It became quickly apparent, that yes we want another child, although we both said yes with a sigh that says, "I know I want another child, but I have no idea why. I mean I'm so tired and these kids we love them but they sure can drive us crazy. And if we have another we'll have to do it all over again." But actually, that's the thing, even with all the lost sleep, the crazy days, the work, we want to do it all over again, couldn't not, do it all over again.
So the debate turned rather quickly to the how. How do we want to go about adding another child to our family. Do we try and get pregnant or do we adopt? It is, to say the least, a strange spot to be in. At one point, I looked at Kyle and said, I feel like we're trying to decide which child we love more, he knew exactly what I meant, and you just can't pick between the two loves of your life.
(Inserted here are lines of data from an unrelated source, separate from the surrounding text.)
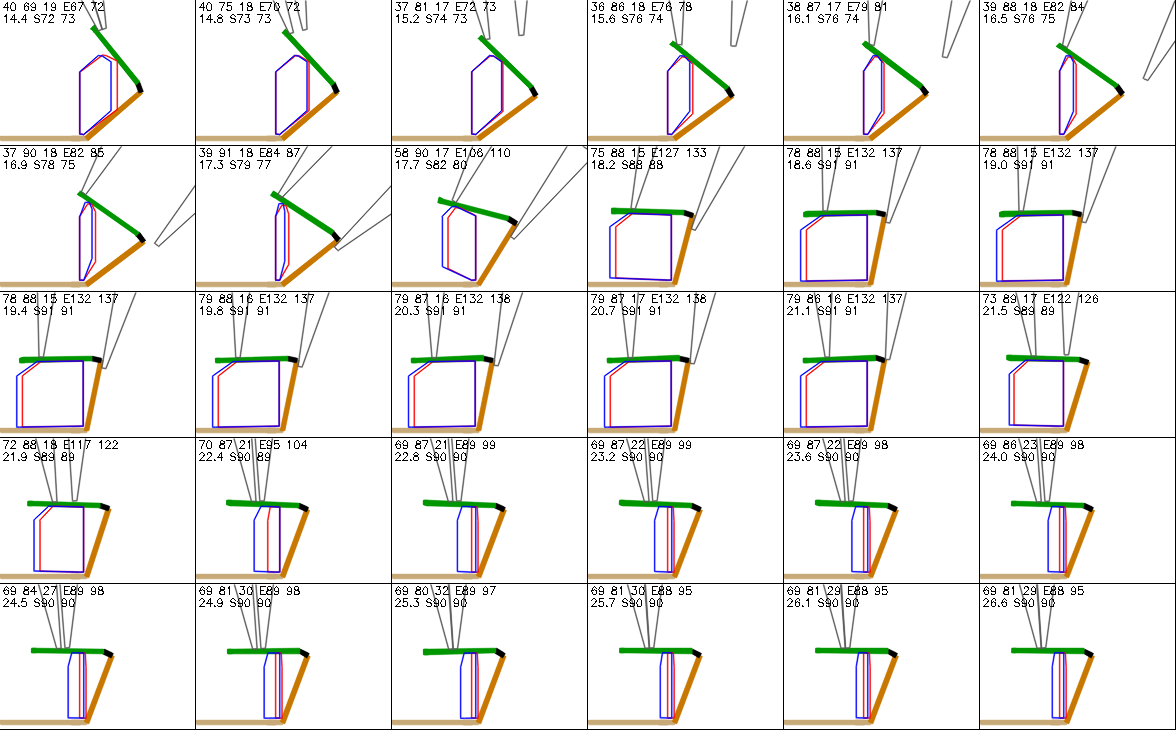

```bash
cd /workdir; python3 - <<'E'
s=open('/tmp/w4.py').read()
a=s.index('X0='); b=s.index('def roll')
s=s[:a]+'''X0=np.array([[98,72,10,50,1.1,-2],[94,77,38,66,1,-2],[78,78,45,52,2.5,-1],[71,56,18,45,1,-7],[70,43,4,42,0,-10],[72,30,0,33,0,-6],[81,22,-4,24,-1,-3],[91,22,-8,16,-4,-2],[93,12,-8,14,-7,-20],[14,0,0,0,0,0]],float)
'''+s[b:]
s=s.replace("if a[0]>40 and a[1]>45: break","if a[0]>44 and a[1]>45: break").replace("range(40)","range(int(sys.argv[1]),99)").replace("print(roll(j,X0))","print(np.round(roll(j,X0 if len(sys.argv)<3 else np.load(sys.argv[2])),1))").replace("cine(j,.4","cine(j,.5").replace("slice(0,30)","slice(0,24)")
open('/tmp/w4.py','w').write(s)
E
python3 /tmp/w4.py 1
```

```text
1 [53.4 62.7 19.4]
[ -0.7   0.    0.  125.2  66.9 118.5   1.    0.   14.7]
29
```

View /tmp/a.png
Adoption and giving birth, they are both miracles that is for sure, but if you read this blog often you know that it was adoption that God imprinted on my heart as the most amazing miracle in my life. On the other hand, I really loved being pregnant (ok, maybe I didn't I can't remember that well it's been 4 years, but my mind has at least re-created that experience to say that I loved it). And having a newborn baby and all that goes along with it was wonderful (again, perhaps it was not but I remember it as wonderful). And part of me will be sad if I am to never again go down that path again.
So that's where we are. I will keep you posted as I think we both know what we really want, we've just got to take that next step and say yes, this is it, this is what we're going to do.